As I dabbed tiny white stars onto the blue night sky, my vision blurred again and again. The tears just wouldn’t stop coming, and I was struck by the irony of it—putting the final touches on a joyful picture of freedom and hope while, in real life, despair pressed in on me.
A few hours before, my oldest daughter had run into my studio, visibly shaken. She handed me her phone and curled up on the worn velvet couch.
“Read it,” she said, turning her face away.
My heart dropped as I read the cruel words sent by a classmate. Why is it like this? I wondered for what felt like the thousandth time. Why this cruelty toward my daughter—my girl who has a heart for the lonely, the outcast, the needy?
Over the past year, I’d prayed for friends for her at school, but that hadn’t happened. I’d prayed for grace from teachers but had found very little. Week after week, as new heartaches stacked up, I continued illustrating the book I’d written about a girl who got tangled up in a knot too complicated for her to untie—a girl whose only hope of rescue was the King who commanded the stars.
My daughter needed rescuing. And thinking of it made this hopeful picture feel untrue.
One stubborn tear made it past the wad of paper towels and splashed recklessly onto the canvas below. I gasped and blotted it quickly, thankful it didn’t pull up the blue paint.
As I continued dotting stars onto the canvas, I thought of the words I’d written on the chalkboard in our kitchen.
“LOOK FOR GOD’S PROVISIONS!”
I’d written that exclamation after meditating on a particular account in scripture.

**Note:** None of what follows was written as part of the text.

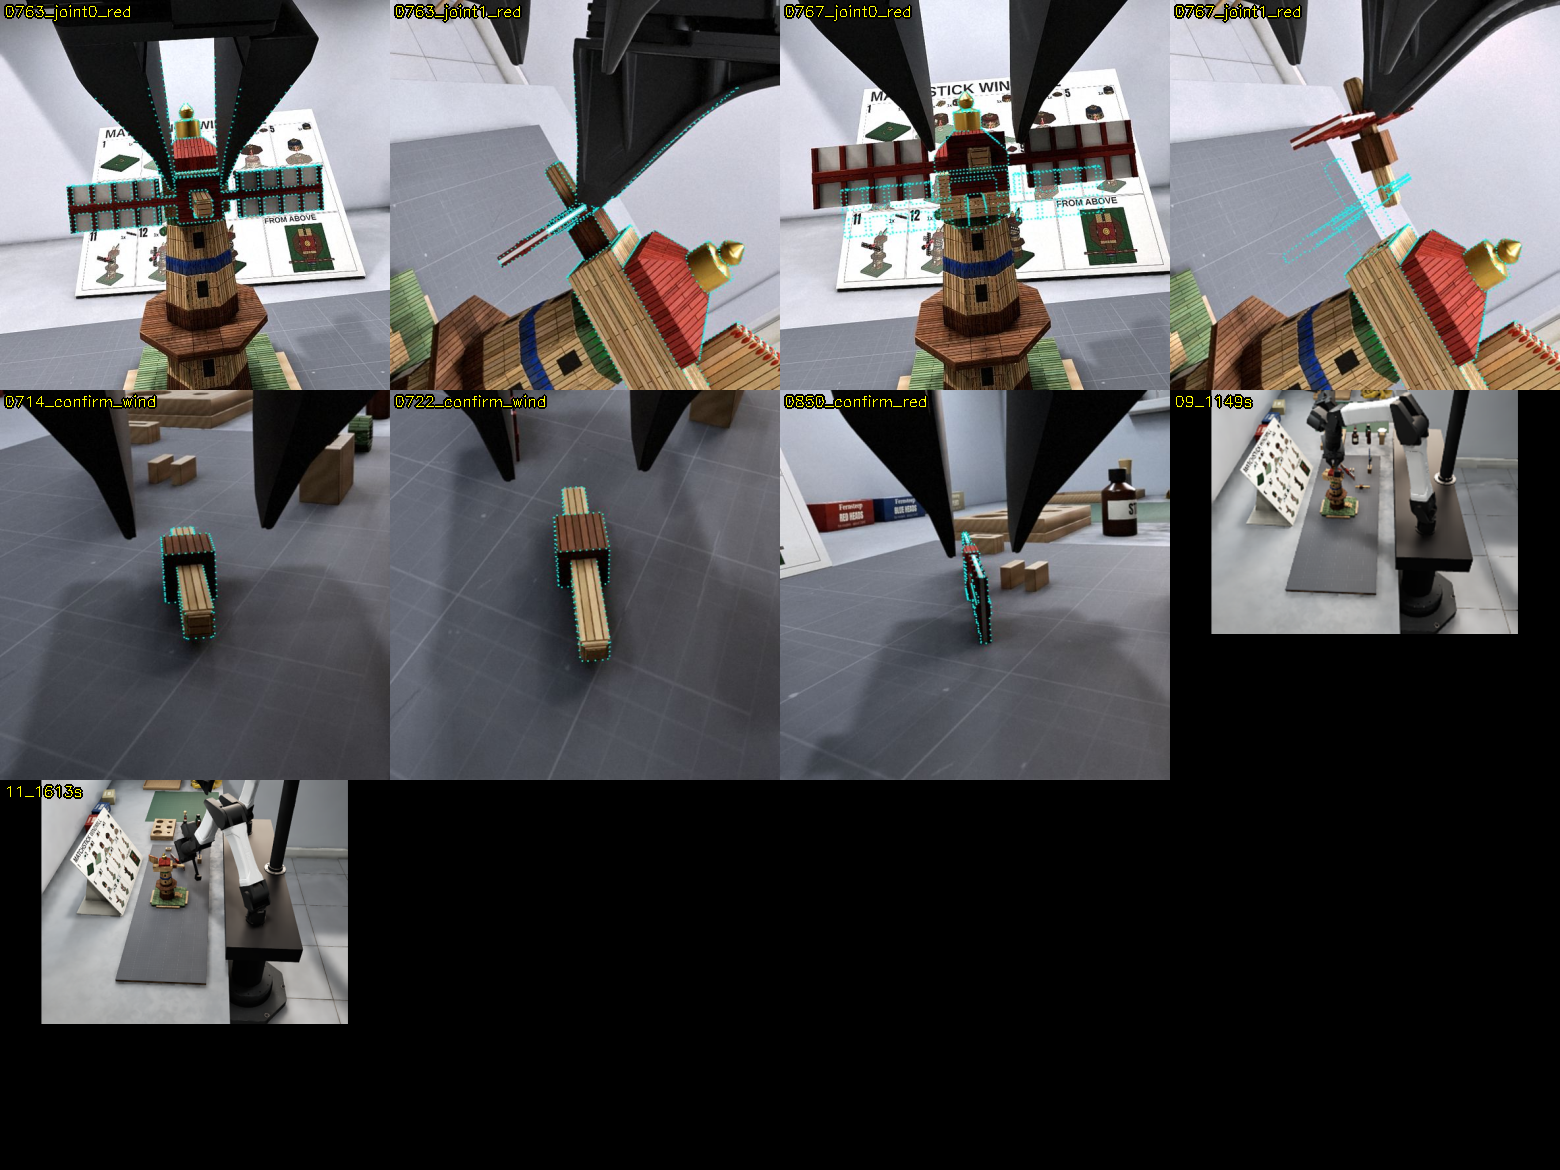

My youngest daughter had erased the “L” so that now it said “OOK FOR GOD’S PROVISIONS!” She and her sister had laughed at how long it took me to notice the missing letter.
During that time, I’d been reading about Joseph. In my mind, I’d pictured him with wide frightened eyes, staring up out of the pit his brothers had savagely thrown him into. Surely he’d prayed for rescue. But instead he’d been sold into slavery. And then, right when it seemed like things were getting better, he’d been wrongly accused, thrown into prison, and forgotten.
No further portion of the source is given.